A epilepsia abdominal é uma causa incomum de dor abdominal recorrente.1,2 Caracteriza-se por episódios paroxísticos de dor abdominal, diversas queixas abdominais, anomalias definitivas do EEG e resposta favorável à introdução de fármacos para epilepsia.1

Descrevemos quatro pacientes, com dor abdominal recorrente, sem sintomas associados óbvios sugestivos de anormalidades do sistema nervoso central, mas cada um apresentava anormalidades do EEG definitivo e resposta favorável à introdução de drogas anticonvulsivantes.

Um menino de 15 anos de idade apresentou episódios recorrentes de dor e vômito abdominal nos últimos 12 anos. A dor foi localizada na região epigástrica e sua duração variou de 30 min a 1 h. Os paroxismos foram de início súbito e diminuíram espontaneamente. Os episódios ocorreram a cada 3-4 meses, seguidos de letargia.

Em investigação, o estudo do bário gastrointestinal mostrou características sugestivas de inverso duodenal.

Apesar de realizar uma laparotomia exploratória, notou-se que além de ter mal-estria intestinal, o paciente também apresentava múltiplas bandas congênitas com aderências. Foram realizadas gastrojejunostomia e adhesionólise.

Durante o acompanhamento pós-operatório, a paciente voltou a desenvolver sintomas de dor abdominal e vômitos.
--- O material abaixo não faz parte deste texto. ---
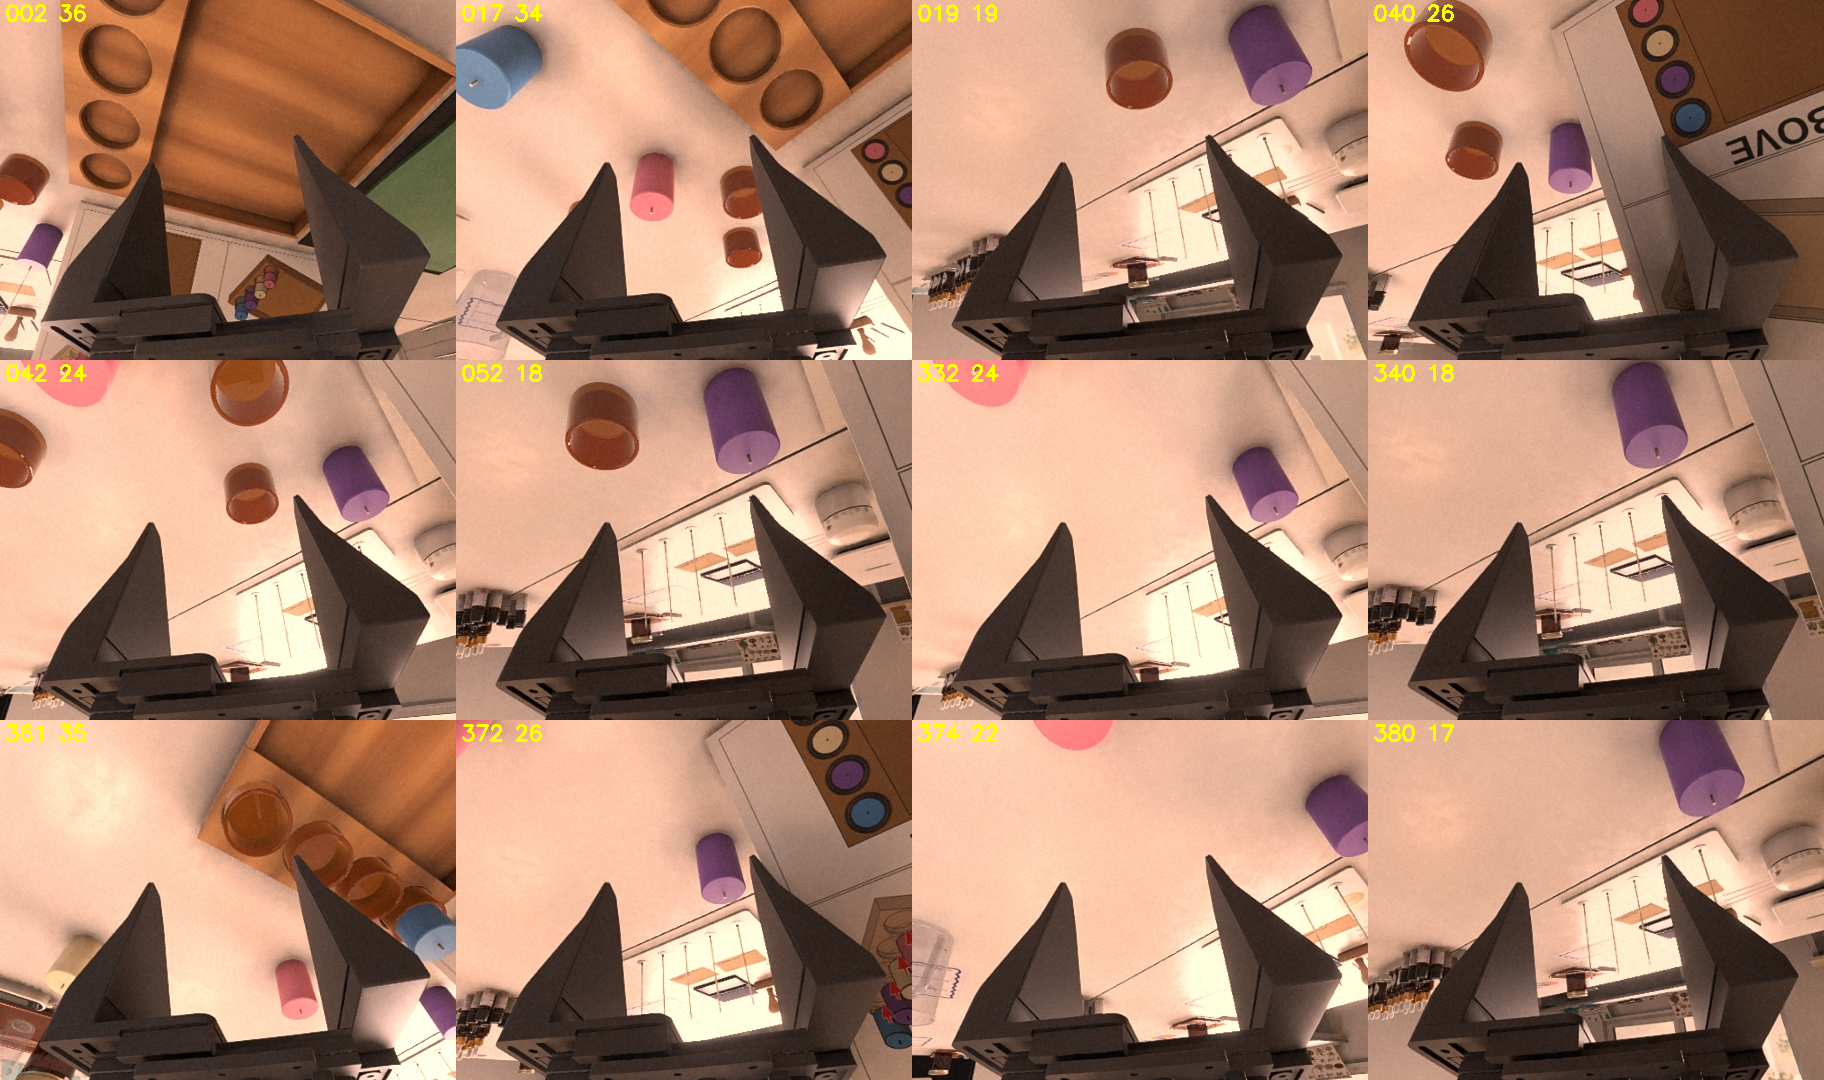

Foi realizada tomografia computadorizada do cérebro, que foi normal. No entanto, o registro do EEG mostrou descarga de convulsão focal temporal direita com generalização, com disfunção cortical difusa na forma de retardo (fig. 11). Foi realizada uma RM do cérebro, que se mostrou normal.

Figure 1 Registro de EEG Desperto mostrando alta voltagem de desaceleração generalizada.

O paciente iniciou o tratamento com oxcarbazepina e permaneceu assintomático por 6 meses. Ele novamente teve uma recaída dos sintomas. Duvidando da sua conformidade com o regime medicamentoso, o nível sérico de oxcarbazepina foi testado e considerado subterapêutico. Foi realizado um EEG repetido, que mostrou explosões de ondas agudas paroxísticas difusas (fig. 22). Ele reiniciou o tratamento com oxcarbazepina e subseqüentemente seus sintomas diminuíram.

Registro de EEG mostrando pico focal e descarga de onda com reversão de fase do temporal direito.

Ele permaneceu assintomático durante os últimos 18 meses de seguimento, recebendo drogas regularmente.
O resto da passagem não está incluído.